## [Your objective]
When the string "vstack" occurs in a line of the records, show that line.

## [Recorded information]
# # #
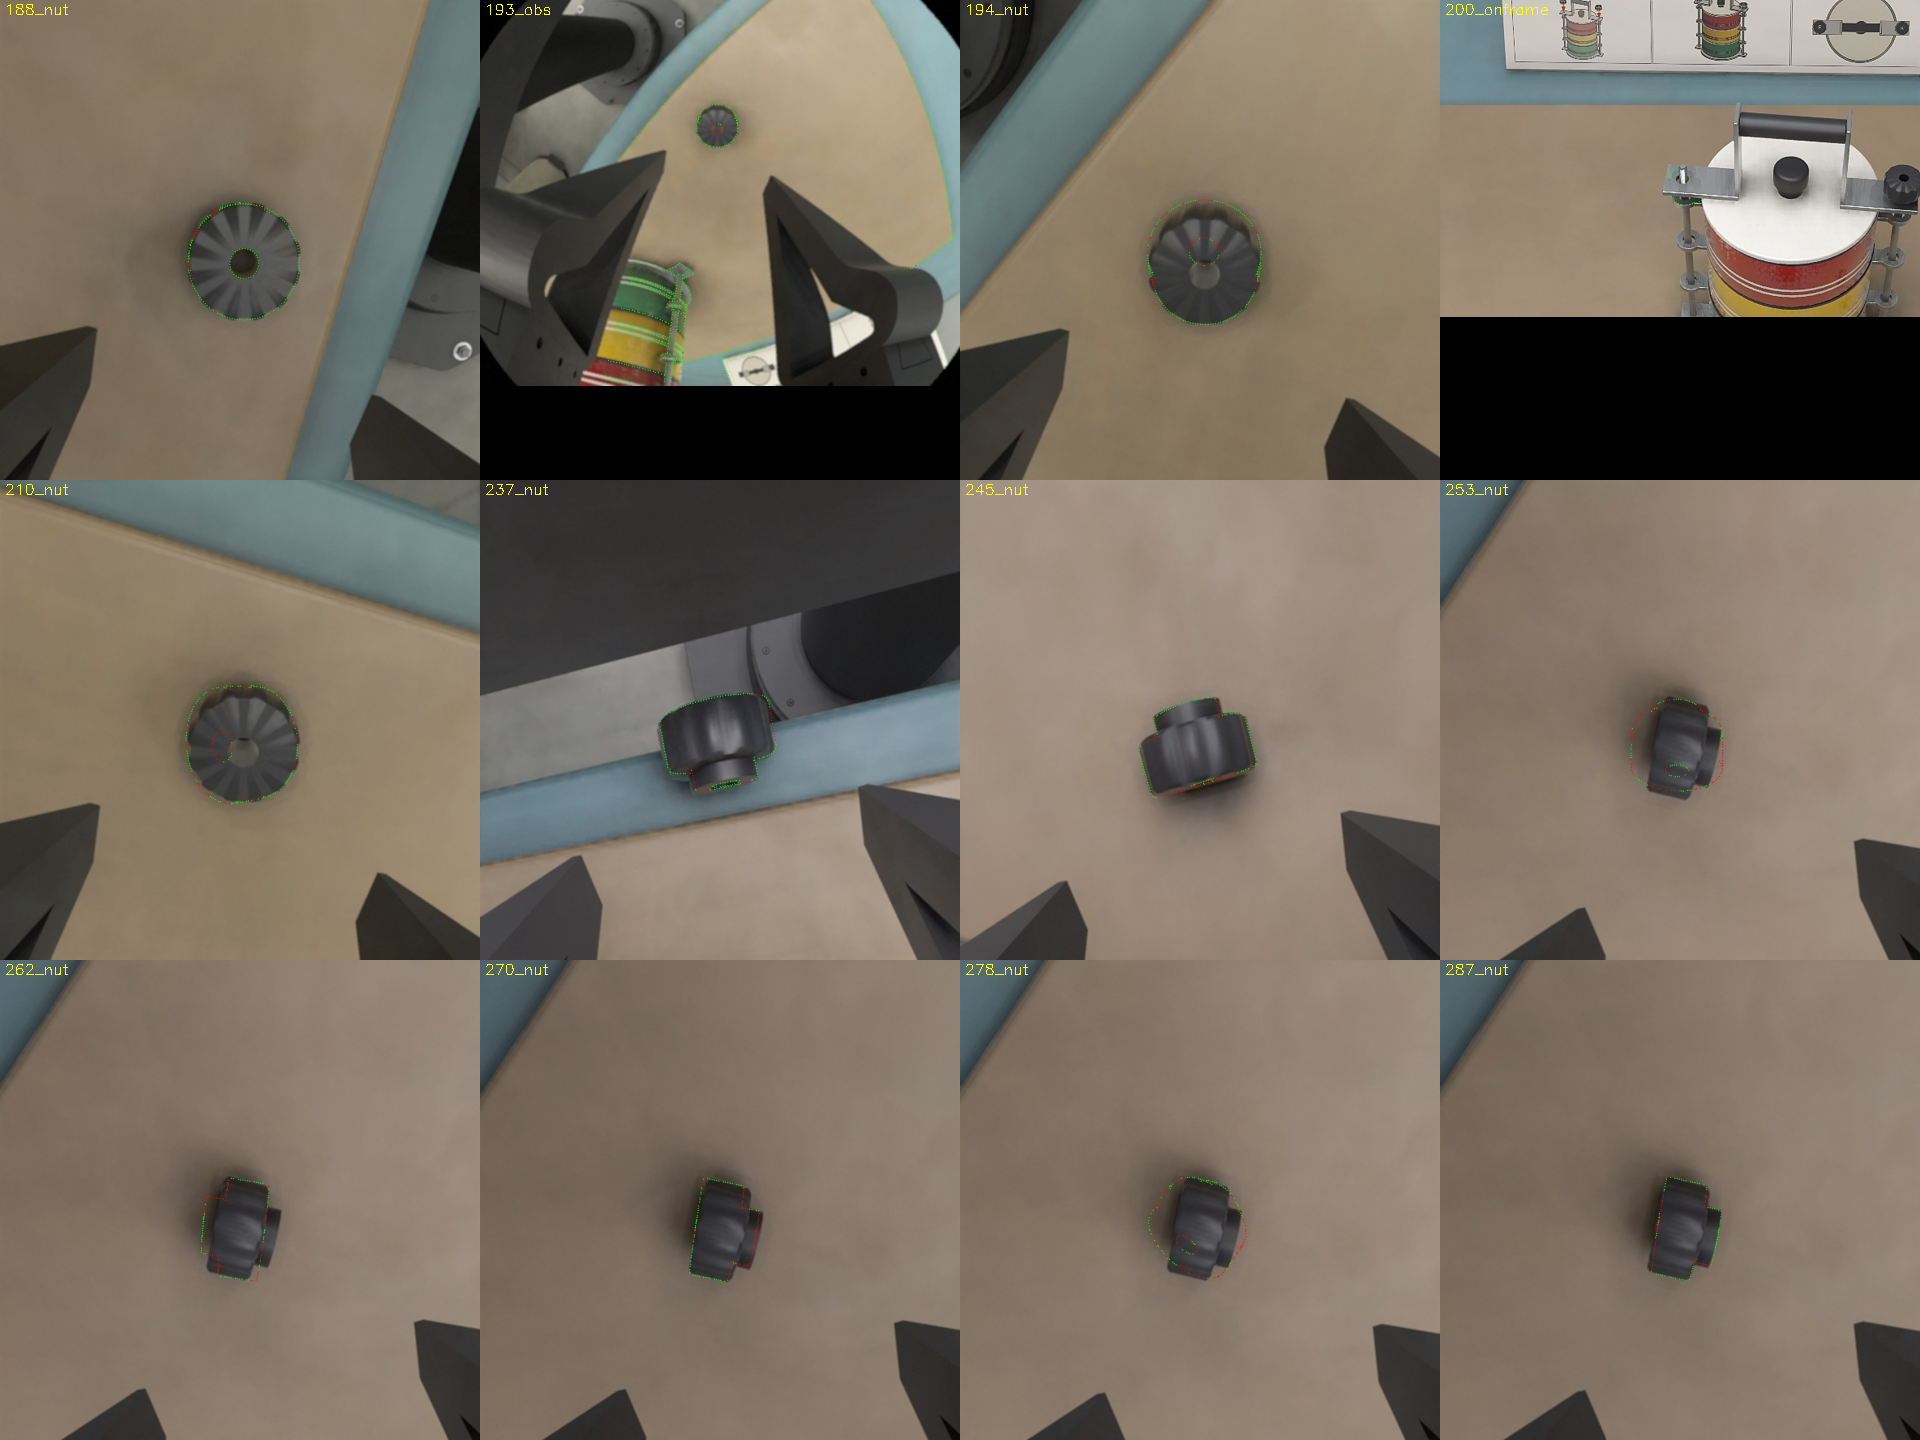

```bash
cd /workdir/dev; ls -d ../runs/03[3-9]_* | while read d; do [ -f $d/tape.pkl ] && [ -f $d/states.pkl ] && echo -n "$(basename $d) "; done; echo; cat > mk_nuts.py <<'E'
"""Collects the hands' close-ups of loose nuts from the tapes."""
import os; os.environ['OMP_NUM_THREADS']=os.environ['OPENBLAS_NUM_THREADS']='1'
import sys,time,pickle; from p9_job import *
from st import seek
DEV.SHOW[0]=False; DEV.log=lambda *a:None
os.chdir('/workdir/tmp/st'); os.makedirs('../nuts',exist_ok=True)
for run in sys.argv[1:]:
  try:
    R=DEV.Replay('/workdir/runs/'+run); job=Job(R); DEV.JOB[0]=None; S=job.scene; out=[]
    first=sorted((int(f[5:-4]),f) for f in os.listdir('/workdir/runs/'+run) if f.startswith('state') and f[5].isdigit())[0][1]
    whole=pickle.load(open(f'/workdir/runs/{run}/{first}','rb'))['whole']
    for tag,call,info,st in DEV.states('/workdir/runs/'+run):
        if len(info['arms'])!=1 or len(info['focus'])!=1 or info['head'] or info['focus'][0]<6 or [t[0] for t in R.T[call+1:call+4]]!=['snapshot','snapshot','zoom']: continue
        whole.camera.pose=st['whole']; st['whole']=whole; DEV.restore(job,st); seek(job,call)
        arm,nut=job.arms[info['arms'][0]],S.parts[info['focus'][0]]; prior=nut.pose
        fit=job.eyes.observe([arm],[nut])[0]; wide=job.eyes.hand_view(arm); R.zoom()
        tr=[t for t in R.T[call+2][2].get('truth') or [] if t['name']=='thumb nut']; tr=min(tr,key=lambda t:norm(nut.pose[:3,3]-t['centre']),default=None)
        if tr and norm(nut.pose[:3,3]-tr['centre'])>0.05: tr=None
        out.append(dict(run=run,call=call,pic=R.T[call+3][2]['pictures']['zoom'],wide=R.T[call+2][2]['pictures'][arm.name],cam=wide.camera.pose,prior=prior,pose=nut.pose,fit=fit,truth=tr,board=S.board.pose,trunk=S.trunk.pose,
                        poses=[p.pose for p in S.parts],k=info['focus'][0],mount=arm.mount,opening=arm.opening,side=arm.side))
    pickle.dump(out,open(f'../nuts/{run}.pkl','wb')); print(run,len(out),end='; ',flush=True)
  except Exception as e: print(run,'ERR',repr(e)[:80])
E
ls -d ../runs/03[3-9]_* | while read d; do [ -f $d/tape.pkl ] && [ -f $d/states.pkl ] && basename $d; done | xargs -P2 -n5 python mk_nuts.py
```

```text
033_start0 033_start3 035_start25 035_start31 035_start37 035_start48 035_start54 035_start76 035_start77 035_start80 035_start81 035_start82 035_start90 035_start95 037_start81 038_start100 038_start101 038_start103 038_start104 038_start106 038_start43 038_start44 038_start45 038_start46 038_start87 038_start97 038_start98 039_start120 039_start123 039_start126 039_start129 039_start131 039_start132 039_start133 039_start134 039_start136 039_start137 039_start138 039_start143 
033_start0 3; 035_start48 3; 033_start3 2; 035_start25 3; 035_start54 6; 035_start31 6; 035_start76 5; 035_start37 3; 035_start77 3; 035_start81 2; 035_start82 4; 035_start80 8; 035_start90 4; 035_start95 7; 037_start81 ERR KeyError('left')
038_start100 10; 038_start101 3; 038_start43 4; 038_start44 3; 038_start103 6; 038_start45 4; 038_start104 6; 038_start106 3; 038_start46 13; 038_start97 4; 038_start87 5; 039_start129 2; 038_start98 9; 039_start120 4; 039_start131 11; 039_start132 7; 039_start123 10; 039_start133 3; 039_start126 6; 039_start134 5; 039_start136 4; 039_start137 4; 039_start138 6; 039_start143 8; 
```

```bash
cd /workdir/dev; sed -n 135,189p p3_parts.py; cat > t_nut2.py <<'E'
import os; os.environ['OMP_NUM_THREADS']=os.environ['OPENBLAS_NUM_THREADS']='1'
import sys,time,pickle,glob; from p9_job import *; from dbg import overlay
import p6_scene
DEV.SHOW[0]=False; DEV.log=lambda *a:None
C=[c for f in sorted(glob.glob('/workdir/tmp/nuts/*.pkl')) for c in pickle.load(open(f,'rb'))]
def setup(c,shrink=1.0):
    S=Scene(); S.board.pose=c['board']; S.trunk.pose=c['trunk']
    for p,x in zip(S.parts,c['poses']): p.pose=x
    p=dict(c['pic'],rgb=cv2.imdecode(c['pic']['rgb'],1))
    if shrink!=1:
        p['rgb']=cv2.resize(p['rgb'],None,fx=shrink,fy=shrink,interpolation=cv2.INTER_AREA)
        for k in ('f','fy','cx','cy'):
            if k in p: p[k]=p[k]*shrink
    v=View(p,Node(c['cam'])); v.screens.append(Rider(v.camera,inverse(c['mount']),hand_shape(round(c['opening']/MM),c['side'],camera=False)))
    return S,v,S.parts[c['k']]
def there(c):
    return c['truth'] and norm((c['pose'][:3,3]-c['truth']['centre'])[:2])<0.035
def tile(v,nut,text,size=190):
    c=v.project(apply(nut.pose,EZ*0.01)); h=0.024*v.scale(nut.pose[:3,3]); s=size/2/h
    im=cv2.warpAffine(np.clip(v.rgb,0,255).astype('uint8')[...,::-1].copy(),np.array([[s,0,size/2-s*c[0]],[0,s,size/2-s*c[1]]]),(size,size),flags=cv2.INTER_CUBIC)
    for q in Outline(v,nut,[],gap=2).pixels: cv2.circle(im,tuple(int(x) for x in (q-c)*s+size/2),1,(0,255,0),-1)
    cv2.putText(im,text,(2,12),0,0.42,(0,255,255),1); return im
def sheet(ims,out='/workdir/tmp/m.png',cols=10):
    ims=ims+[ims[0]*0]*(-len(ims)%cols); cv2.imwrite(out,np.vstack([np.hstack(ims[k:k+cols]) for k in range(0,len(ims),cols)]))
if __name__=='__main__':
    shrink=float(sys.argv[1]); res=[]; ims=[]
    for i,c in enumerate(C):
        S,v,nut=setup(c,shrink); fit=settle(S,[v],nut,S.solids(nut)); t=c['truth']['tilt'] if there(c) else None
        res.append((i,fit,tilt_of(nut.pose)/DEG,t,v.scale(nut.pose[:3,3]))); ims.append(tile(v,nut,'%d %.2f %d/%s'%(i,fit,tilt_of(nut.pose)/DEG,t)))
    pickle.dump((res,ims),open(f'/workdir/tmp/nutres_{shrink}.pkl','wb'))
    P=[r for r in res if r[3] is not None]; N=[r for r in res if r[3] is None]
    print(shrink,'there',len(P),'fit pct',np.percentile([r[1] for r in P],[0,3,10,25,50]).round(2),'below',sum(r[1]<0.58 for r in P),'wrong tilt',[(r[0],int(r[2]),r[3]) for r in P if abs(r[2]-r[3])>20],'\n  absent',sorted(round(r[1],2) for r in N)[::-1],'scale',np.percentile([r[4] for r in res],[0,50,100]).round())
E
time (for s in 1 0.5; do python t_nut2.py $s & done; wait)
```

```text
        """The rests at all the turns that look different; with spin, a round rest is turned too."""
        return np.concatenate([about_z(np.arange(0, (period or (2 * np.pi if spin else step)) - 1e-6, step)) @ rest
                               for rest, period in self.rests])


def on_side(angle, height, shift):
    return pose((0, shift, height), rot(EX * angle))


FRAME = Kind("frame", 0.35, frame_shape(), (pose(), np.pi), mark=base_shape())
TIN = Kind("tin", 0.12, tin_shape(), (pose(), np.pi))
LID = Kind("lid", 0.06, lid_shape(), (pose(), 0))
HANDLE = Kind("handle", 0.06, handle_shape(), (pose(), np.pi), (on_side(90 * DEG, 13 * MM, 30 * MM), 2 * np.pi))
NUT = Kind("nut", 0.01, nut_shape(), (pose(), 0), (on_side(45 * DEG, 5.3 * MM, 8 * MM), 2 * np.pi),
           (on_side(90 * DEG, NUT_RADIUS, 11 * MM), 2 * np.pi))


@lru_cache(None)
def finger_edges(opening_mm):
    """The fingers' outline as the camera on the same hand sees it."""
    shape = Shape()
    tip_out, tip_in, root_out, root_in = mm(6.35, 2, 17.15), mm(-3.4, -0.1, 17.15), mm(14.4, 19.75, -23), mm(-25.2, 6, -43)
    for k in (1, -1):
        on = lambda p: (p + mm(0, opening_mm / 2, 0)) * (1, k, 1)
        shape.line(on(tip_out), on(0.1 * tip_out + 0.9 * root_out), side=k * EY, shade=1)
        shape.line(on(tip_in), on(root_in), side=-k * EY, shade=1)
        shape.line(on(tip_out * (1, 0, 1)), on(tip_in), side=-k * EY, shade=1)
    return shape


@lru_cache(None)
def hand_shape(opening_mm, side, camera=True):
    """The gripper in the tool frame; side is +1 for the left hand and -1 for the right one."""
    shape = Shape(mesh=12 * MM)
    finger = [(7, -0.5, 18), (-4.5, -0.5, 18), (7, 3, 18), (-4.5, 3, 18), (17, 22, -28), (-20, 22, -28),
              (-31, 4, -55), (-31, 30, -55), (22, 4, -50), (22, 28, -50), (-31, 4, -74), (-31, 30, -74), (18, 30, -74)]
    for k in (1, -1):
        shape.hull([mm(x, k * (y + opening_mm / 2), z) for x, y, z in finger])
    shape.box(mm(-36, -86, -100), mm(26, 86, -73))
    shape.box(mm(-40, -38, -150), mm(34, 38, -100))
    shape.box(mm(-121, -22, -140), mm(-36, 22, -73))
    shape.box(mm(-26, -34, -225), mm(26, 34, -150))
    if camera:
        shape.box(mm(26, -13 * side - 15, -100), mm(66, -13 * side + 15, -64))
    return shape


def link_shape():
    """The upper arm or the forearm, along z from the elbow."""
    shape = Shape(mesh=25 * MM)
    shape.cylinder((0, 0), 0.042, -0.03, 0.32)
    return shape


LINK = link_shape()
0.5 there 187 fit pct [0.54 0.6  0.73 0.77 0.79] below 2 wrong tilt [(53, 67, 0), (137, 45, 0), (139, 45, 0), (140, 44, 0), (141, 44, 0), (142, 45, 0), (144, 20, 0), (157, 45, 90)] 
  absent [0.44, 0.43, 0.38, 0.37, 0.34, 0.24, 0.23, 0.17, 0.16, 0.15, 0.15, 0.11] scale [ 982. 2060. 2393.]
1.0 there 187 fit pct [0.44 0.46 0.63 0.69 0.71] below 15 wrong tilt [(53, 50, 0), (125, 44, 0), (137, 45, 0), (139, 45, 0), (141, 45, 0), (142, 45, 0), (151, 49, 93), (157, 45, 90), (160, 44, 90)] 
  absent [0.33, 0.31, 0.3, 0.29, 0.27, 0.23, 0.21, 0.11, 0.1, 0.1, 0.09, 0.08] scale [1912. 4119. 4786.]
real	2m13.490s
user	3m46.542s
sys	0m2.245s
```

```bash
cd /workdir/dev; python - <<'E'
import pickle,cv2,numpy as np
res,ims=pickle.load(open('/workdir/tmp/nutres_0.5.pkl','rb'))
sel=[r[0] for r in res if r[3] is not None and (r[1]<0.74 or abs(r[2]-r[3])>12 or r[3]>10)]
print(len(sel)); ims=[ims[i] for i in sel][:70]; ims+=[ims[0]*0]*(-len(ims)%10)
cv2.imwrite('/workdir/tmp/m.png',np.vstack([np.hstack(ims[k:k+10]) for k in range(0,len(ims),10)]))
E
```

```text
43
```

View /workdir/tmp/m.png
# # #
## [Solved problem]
    ims=ims+[ims[0]*0]*(-len(ims)%cols); cv2.imwrite(out,np.vstack([np.hstack(ims[k:k+cols]) for k in range(0,len(ims),cols)]))
cv2.imwrite('/workdir/tmp/m.png',np.vstack([np.hstack(ims[k:k+10]) for k in range(0,len(ims),10)]))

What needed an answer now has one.